The sun is always there and has enough power to supply us with the energy we need. Why shouldn’t we use it?

Bernd Ritter

Sun electricity for vehicles

Sun electricity for vehicles

Thanks to their household power plant, the family can supply home-produced electricity to the house and their vehicles, which until recently included an Audi Q7 e-tron quattro. “The Audi Q7 e-tron quattro was a great experience and loads of fun to drive.” Mr Ritter drives a plug-in-hybrid instead – the Audi A3 Sportback e-tron – as well as a fully electric vehicle, the VW e-Up! . Photovoltaic system, batteries and electromobility – it’s still a rare combination, but that could soon change.

 

 

The example he has set outside Ingolstadt shows how the elements in this kind of modern concept intertwine: the household power plant is augmented by charging devices for the Audi vehicles. Charging is easy and convenient thanks to a specially installed industrial power socket and the Audi Wallbox that goes with it. The vehicles’ batteries are charged up overnight – using solar power produced during the day, naturally.
The charging station knows when batteries are full and automatically stops the charging process. An Audi A3 Sportback e-tron needs around 3.5 hours to charge fully using a regular domestic socket, and around 2.5 hours using an industrial one.

The Audi Q7 e-tron quattro:

The Audi Q7 e-tron quattro:

 

The world’s first plug-in-hybrid model with a six-cylinder TDI engine and quattro drive has been available in most European markets since mid-2016. The Audi Q7 e-tron quattro combines the benefits of electric driving with those of the combustion engine. It accelerates from zero to 100 km/h in 6.2 seconds and consumes 1.9 litres of diesel per 100 kilometres (combined NEDC).


- electric mode up to 56 km // 275 kW (373 PS) // 700 Nm

 “The household power plant’s battery discharges during the night if the power’s needed for things like household appliances – fridge and washing machine, for instance – and for charging the cars. As soon as the sun starts shining again in the morning, the household power plant’s battery charges up again,” says Ritter. How much solar power is generated depends of course on the weather and season.

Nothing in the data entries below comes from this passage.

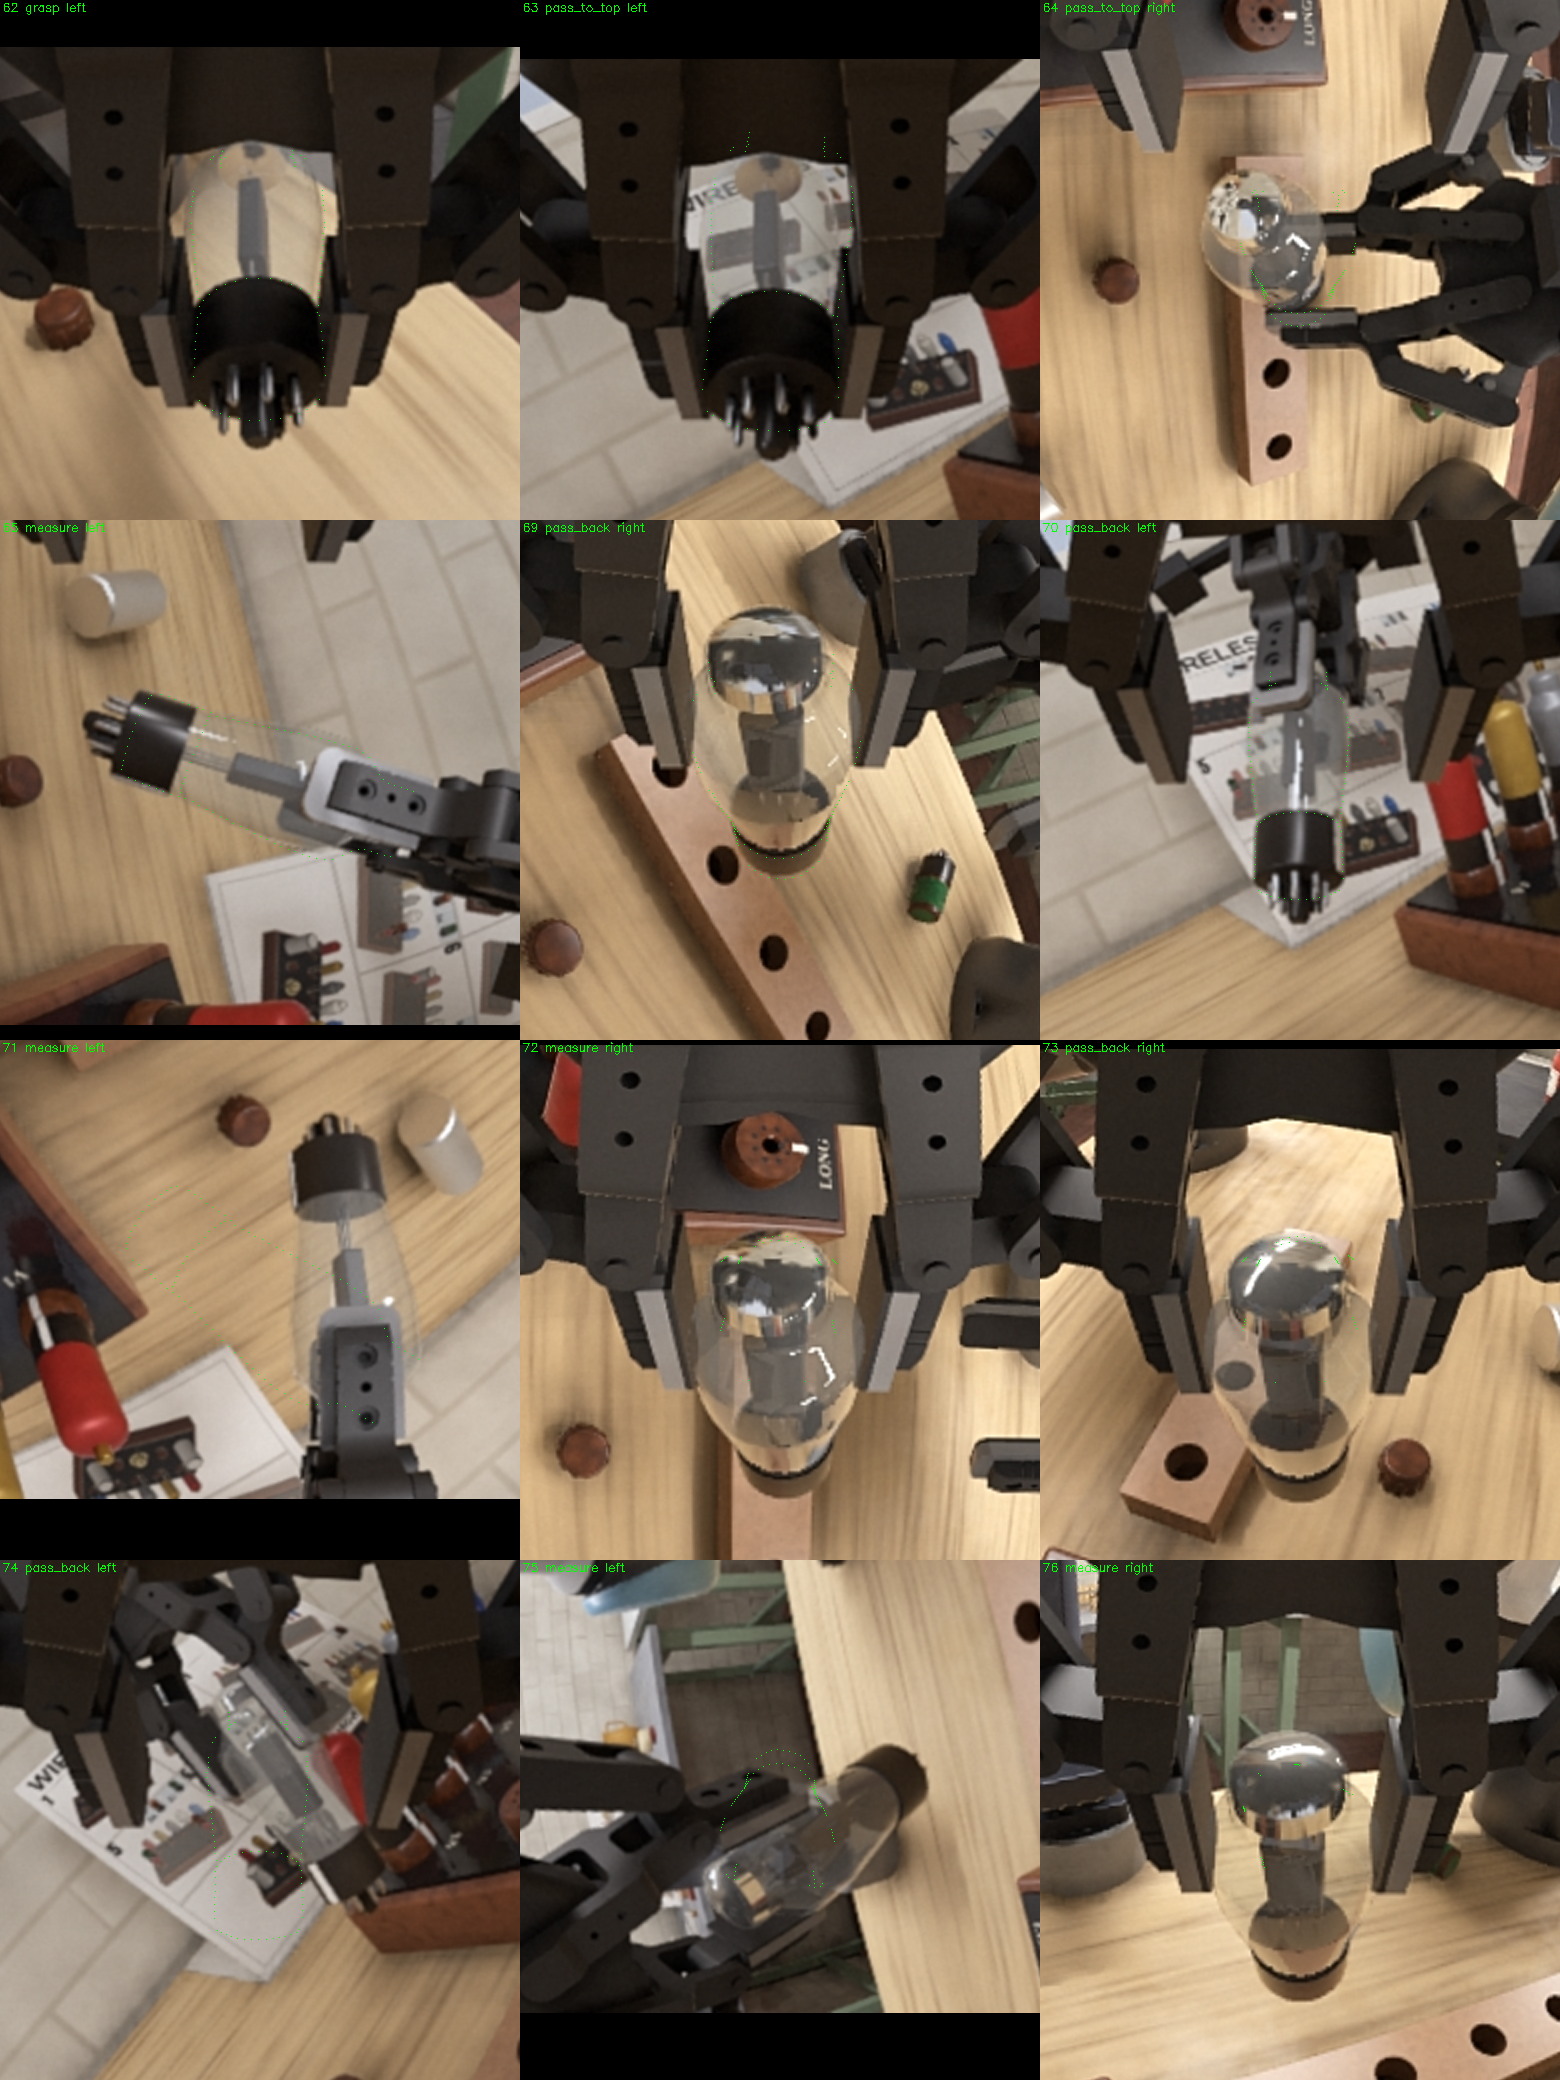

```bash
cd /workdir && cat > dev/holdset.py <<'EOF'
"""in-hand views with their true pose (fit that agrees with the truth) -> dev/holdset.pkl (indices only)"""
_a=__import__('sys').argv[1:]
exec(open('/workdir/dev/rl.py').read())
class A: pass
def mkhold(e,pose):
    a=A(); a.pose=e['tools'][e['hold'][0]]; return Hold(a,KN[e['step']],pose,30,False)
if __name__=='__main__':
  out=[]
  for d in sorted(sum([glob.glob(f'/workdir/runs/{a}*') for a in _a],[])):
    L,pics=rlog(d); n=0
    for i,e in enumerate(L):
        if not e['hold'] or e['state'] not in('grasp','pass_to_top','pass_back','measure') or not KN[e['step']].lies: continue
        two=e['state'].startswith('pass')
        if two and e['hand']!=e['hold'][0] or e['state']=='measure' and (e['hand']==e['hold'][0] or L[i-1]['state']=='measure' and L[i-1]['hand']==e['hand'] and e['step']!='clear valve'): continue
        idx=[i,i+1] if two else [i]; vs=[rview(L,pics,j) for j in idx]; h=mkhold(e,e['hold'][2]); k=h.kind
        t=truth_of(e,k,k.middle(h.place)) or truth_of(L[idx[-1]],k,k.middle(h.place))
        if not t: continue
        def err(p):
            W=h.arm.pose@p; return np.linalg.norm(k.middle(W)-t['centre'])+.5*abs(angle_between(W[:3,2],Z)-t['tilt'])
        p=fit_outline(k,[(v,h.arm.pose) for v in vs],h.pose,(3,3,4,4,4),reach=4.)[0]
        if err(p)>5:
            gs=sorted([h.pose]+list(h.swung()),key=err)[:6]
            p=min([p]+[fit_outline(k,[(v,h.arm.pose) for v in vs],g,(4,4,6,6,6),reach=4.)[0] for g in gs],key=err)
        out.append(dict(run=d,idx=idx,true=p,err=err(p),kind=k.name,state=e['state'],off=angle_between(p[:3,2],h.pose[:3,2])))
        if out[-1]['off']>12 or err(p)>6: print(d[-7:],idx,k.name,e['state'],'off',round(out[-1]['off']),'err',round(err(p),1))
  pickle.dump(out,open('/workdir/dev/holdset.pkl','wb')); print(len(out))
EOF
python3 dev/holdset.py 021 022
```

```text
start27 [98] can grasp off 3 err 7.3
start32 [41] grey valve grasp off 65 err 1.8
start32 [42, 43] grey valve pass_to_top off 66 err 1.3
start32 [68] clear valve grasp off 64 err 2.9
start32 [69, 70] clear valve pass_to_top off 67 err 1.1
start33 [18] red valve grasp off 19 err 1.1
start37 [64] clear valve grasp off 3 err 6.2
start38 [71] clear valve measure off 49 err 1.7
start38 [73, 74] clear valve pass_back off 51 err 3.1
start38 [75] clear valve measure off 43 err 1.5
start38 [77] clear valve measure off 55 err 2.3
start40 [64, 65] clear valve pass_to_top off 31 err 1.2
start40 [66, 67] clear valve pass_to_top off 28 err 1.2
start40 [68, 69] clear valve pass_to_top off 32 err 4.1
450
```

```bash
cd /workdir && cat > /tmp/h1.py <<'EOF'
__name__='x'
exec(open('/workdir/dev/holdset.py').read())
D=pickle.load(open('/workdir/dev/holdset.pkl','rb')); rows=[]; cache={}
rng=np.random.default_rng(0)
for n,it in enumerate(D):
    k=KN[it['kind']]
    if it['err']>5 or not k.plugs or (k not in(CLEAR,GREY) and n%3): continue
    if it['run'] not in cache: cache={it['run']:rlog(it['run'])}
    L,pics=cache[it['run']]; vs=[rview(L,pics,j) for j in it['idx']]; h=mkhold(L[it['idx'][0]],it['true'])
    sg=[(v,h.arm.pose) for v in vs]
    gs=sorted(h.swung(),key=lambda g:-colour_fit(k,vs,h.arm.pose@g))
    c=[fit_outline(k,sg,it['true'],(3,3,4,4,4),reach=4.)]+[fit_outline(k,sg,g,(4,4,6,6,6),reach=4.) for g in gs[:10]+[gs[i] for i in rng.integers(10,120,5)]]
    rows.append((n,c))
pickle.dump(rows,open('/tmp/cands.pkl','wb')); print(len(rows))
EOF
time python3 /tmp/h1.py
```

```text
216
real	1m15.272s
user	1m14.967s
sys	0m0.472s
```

Top figures are usually achieved in the summer in Germany. Another factor comes into play at the Ritter family home, as Bernd Ritter explains: “Our house is very well positioned. Its roof pitch faces an ideal south, so we get a very good energy yield.” Sometimes more electricity is produced than the family needs for everyday use. When that happens, surplus power is fed into the mains and sold to the power company. Selling may be an important economic aspect of amortisation, but his family doesn’t have to worry about being plunged into darkness, because the system is programmed intelligently. “The system follows the following supply rules: number one priority is supplying the house including charging the vehicles. Priority two is charging the battery in the cellar. Lastly, any surplus electricity produced is sold. In other words, “Only if the house and the cars are supplied are the batteries charged up in the cellar, and only once the battery is charged is electricity sold,” says Ritter.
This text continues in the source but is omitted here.